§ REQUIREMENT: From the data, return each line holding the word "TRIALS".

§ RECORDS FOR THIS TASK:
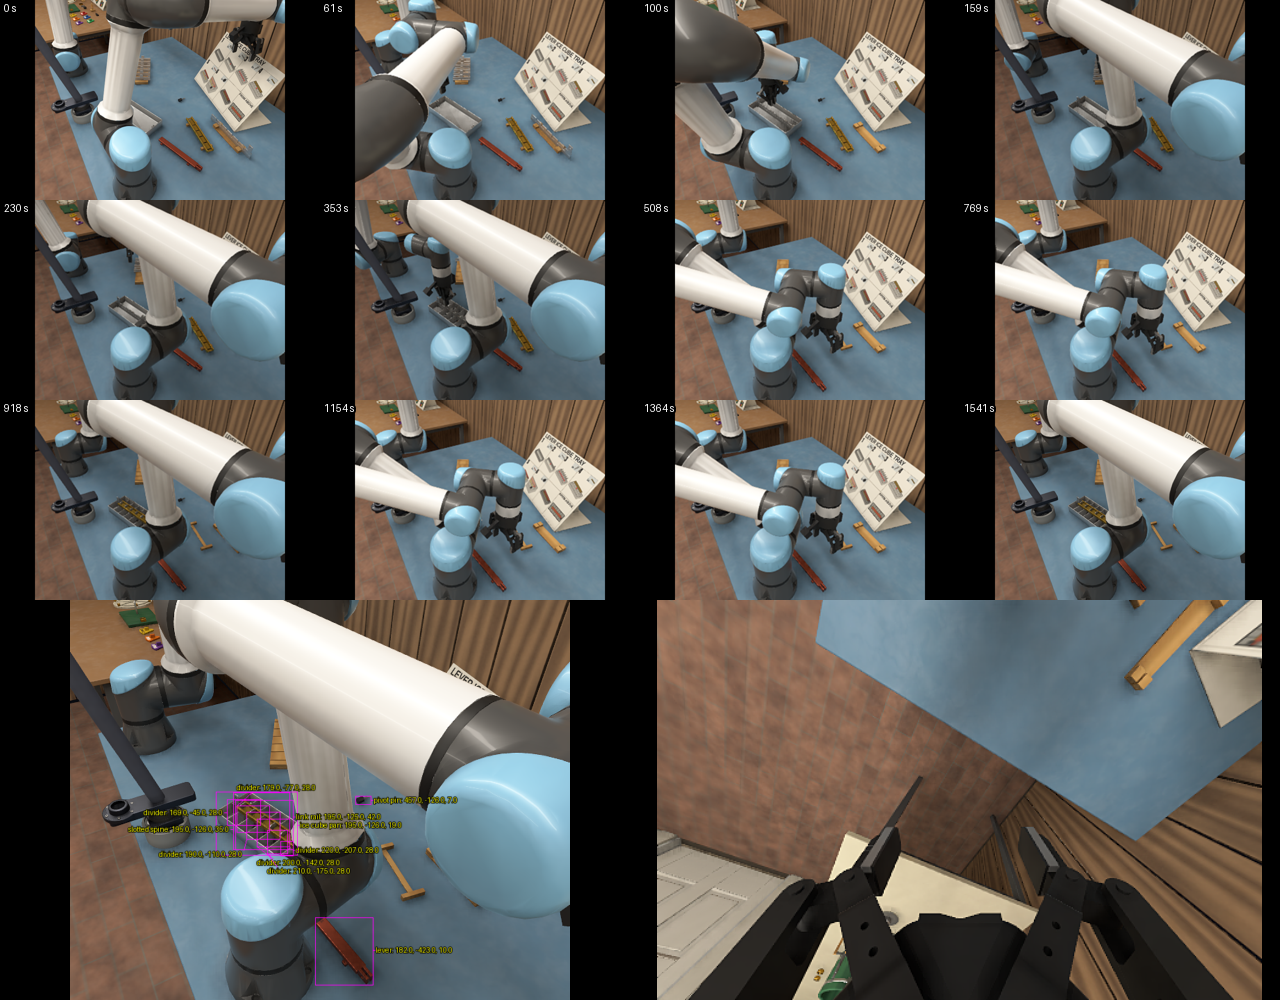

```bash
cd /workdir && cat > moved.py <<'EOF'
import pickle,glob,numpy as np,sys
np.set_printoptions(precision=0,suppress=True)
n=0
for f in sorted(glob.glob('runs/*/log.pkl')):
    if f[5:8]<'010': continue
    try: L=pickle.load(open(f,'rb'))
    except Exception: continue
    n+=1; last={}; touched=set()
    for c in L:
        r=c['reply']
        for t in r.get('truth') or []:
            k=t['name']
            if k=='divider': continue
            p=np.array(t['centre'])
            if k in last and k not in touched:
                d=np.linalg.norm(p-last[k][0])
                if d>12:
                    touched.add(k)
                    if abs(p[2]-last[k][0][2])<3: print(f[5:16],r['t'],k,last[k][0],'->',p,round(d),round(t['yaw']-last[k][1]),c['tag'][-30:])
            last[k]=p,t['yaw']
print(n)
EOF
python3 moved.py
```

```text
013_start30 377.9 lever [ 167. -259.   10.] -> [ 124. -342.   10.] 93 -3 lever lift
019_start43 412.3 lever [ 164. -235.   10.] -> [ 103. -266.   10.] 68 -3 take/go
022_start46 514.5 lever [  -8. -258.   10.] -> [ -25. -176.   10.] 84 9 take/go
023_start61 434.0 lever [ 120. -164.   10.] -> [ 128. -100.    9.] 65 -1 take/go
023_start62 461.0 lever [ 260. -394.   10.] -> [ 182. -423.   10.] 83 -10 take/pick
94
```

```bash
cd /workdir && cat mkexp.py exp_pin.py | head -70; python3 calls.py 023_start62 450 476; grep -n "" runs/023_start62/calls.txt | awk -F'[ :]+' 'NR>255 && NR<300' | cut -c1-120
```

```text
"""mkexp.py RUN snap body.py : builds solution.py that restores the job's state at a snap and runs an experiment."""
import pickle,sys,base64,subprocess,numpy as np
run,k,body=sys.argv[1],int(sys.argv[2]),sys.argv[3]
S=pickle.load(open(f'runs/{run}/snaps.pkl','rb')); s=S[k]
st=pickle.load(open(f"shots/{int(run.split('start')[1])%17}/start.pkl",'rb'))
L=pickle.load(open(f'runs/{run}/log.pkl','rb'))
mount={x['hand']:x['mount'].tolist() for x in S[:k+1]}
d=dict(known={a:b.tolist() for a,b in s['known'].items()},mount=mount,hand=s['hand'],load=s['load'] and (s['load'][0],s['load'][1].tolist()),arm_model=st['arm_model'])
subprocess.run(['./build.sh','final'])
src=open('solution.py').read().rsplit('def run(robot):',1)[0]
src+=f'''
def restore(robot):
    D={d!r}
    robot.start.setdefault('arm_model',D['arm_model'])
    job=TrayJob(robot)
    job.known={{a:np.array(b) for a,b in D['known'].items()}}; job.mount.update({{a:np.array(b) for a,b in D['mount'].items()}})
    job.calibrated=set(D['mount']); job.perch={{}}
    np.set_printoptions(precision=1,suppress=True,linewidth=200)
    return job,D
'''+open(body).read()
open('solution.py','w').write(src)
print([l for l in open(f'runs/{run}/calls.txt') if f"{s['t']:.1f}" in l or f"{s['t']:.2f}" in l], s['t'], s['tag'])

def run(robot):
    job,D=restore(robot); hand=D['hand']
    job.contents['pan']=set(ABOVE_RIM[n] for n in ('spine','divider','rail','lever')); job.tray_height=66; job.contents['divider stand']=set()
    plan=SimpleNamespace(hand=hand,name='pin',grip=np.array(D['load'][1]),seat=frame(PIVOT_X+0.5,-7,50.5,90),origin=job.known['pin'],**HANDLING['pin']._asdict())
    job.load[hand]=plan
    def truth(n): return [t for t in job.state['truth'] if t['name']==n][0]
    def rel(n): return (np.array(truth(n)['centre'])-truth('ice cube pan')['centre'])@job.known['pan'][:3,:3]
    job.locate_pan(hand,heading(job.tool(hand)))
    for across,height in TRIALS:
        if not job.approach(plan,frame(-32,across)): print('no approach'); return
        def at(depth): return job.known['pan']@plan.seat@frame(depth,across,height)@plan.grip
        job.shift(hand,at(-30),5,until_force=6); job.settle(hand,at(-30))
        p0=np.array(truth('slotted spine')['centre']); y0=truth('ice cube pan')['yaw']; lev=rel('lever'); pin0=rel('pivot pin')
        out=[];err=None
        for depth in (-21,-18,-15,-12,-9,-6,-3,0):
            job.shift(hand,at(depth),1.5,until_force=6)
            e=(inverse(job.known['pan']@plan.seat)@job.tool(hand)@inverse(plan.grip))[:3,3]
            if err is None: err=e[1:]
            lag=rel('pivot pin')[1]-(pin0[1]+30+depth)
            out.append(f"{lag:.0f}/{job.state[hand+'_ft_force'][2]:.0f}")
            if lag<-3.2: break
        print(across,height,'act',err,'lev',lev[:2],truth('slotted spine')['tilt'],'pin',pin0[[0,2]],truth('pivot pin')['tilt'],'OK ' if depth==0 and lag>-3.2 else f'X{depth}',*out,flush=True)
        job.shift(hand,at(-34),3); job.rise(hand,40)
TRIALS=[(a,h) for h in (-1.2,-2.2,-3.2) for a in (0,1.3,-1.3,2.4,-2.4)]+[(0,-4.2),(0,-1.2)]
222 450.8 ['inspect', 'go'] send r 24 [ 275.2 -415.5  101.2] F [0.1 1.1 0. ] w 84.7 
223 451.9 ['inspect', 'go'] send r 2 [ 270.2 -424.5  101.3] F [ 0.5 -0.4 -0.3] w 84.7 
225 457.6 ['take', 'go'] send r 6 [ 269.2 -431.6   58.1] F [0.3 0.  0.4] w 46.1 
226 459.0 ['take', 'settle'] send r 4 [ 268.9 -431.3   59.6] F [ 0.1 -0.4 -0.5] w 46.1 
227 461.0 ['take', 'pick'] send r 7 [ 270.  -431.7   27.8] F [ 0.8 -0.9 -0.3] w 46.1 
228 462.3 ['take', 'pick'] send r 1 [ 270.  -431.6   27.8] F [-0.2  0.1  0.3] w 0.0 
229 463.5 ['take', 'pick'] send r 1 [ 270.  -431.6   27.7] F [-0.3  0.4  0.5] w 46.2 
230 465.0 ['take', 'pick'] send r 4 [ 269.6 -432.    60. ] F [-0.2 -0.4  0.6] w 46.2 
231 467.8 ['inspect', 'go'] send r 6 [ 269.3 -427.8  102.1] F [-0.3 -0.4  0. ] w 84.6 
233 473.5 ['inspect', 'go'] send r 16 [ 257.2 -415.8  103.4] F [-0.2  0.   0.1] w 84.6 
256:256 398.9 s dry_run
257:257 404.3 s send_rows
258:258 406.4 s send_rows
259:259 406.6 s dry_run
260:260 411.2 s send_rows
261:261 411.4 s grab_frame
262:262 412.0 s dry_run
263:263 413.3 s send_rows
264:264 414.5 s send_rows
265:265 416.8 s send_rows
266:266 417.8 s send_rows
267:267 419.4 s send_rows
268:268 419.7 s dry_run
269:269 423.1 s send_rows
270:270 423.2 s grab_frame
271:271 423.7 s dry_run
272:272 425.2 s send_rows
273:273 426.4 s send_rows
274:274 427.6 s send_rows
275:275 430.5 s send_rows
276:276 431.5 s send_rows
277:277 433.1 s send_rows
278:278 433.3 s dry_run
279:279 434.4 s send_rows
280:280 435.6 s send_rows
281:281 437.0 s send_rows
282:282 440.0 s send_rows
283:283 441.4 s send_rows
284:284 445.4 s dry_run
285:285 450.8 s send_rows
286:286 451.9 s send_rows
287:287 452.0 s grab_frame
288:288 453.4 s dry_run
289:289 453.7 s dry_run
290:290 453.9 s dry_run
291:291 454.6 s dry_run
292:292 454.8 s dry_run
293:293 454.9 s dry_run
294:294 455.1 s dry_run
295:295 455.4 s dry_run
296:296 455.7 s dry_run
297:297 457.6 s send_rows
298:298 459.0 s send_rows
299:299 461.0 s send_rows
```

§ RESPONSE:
    for across,height in TRIALS:
TRIALS=[(a,h) for h in (-1.2,-2.2,-3.2) for a in (0,1.3,-1.3,2.4,-2.4)]+[(0,-4.2),(0,-1.2)]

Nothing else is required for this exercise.